Far from becoming angry at the loss of these things for ourselves or our loved ones, we should be rejoicing and thanking God. His Wisdom is far beyond our feeble understanding, but when we give ourselves over freely to His Will, we obtain, from time to time, glimpses of the profound wisdom and goodness of God.
It is a tragic shame that material poverty so often fails to make us rich in the things of the spirit; or that physical illness and death so often fail to make us spiritually healthy and truly alive! The fault is not God's, but rather the fault is truly our own. Our perceptions and our wills have become skewed so that we do not clearly see or understand the wisdom and goodness in the ways of God. We lose all thought of God and eternity and focus all our attentions upon this earth and this life. We give in to the temptation to live only for this life, and we fail to see the bigger picture that there is a much greater life that only comes after this one. This life, here on earth, is only important because of the fact that it prepares us for the next one either an eternal life of happiness or an eternal life of suffering an eternity with God or an eternity without Him.
There is no denying that this life, here on earth, is good. We are only saying that the life in eternity is greater. We are not to take our own lives or the lives of others to expedite our entrance into the next life. This is presumption and is stealing from God His Rights. It is an imposition of our own wills upon His. We must patiently bear with all the burdens and difficulties of this life awaiting for God to take them away from us when it pleases Him to do so. This is always in our best interest because God wills our eternal happiness. Some He takes out of this world quickly lest they suffer contamination of this world and lose their souls eternally. Others, He gives long lives to so that they may have ample opportunity for penance and thus avoid eternal punishment.

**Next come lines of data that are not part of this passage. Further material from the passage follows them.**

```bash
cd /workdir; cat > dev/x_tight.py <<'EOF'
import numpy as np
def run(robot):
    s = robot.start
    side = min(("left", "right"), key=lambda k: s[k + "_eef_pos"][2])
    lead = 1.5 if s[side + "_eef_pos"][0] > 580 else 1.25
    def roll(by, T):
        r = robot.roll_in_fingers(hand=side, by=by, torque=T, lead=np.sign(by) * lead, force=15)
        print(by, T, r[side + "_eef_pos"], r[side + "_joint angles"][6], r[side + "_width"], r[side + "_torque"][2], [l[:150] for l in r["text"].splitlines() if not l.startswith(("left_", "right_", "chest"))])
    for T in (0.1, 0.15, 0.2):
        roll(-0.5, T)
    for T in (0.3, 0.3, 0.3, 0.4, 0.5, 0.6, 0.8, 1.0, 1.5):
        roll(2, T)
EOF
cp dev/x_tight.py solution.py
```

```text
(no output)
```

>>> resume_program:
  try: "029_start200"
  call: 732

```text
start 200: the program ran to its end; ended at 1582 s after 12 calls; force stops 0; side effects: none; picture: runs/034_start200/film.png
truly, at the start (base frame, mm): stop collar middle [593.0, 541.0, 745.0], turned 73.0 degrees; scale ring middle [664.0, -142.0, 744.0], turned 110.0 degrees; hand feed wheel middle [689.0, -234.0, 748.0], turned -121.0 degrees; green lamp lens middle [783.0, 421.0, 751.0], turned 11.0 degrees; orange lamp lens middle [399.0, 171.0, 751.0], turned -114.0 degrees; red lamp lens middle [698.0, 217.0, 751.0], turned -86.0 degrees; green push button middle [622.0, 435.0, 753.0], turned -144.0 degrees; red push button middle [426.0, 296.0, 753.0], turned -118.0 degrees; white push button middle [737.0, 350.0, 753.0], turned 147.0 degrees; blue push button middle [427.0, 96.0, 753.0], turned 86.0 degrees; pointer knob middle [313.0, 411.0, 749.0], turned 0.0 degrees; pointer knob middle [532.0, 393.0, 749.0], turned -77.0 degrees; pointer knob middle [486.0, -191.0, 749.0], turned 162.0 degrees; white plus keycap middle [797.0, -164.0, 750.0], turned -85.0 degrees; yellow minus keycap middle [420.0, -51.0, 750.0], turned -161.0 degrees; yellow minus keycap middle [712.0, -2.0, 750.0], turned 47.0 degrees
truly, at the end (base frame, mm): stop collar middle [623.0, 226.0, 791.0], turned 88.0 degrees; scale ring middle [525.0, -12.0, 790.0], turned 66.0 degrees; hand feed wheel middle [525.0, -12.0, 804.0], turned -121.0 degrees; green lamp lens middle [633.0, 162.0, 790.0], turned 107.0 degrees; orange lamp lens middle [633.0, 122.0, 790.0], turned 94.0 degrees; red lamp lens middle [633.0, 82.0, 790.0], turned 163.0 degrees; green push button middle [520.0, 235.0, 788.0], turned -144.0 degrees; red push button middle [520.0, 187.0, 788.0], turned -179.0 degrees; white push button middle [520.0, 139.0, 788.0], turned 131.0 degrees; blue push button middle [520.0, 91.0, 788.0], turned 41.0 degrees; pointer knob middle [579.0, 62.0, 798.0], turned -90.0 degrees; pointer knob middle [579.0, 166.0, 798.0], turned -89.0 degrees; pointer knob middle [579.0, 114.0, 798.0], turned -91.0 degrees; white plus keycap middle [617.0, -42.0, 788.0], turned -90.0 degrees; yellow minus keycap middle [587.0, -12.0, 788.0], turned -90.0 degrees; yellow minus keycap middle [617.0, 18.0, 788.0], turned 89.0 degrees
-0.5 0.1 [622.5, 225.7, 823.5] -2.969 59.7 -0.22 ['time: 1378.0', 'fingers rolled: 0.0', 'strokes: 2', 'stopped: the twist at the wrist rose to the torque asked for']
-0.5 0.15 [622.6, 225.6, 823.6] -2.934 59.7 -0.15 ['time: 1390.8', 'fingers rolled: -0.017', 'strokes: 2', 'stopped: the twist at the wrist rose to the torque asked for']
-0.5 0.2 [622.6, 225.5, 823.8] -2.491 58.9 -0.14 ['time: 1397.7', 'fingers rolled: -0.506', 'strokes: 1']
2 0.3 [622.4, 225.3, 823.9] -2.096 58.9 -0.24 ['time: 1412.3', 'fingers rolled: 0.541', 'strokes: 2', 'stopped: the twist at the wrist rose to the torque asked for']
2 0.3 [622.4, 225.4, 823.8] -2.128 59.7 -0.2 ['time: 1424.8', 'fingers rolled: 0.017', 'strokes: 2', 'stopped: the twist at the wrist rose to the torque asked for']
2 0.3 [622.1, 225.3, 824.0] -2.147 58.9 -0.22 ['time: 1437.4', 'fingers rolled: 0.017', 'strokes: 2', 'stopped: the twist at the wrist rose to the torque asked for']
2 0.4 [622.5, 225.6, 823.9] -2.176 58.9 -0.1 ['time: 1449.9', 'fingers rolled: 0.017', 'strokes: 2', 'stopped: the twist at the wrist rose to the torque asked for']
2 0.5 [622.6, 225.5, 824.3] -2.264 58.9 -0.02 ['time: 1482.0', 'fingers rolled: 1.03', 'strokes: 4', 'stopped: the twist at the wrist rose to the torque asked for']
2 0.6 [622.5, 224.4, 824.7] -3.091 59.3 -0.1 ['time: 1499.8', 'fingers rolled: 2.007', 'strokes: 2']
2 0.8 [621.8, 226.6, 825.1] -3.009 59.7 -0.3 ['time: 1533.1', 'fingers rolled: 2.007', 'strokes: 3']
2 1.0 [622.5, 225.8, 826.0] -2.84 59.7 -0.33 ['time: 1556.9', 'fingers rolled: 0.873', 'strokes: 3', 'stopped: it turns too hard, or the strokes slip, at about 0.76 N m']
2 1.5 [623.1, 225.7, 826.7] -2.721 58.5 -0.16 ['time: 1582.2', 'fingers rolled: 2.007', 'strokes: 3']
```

For those that are eternally lost, He sometimes cuts their lives short to limit the evil they do in this world, or to spare them from greater suffering in Hell. Some are given a longer life showing the patience of God, or for the instruction and salvation of others. Some evil souls abound in the riches and pleasures of this world. We can understand this if we realize that, this is the only reward they will have. They have their reward here on earth and have nothing in eternity.
It is not the having or the not having of the passing things of this earth that are important. What is important is our love for God and our complete resignation to His Will. Or perhaps, even better than this, our appreciation, conformity, and love of His Will. The sorrow that comes from the knowledge of having resisting His will, is a sorrow that leads to true penance and eternal life.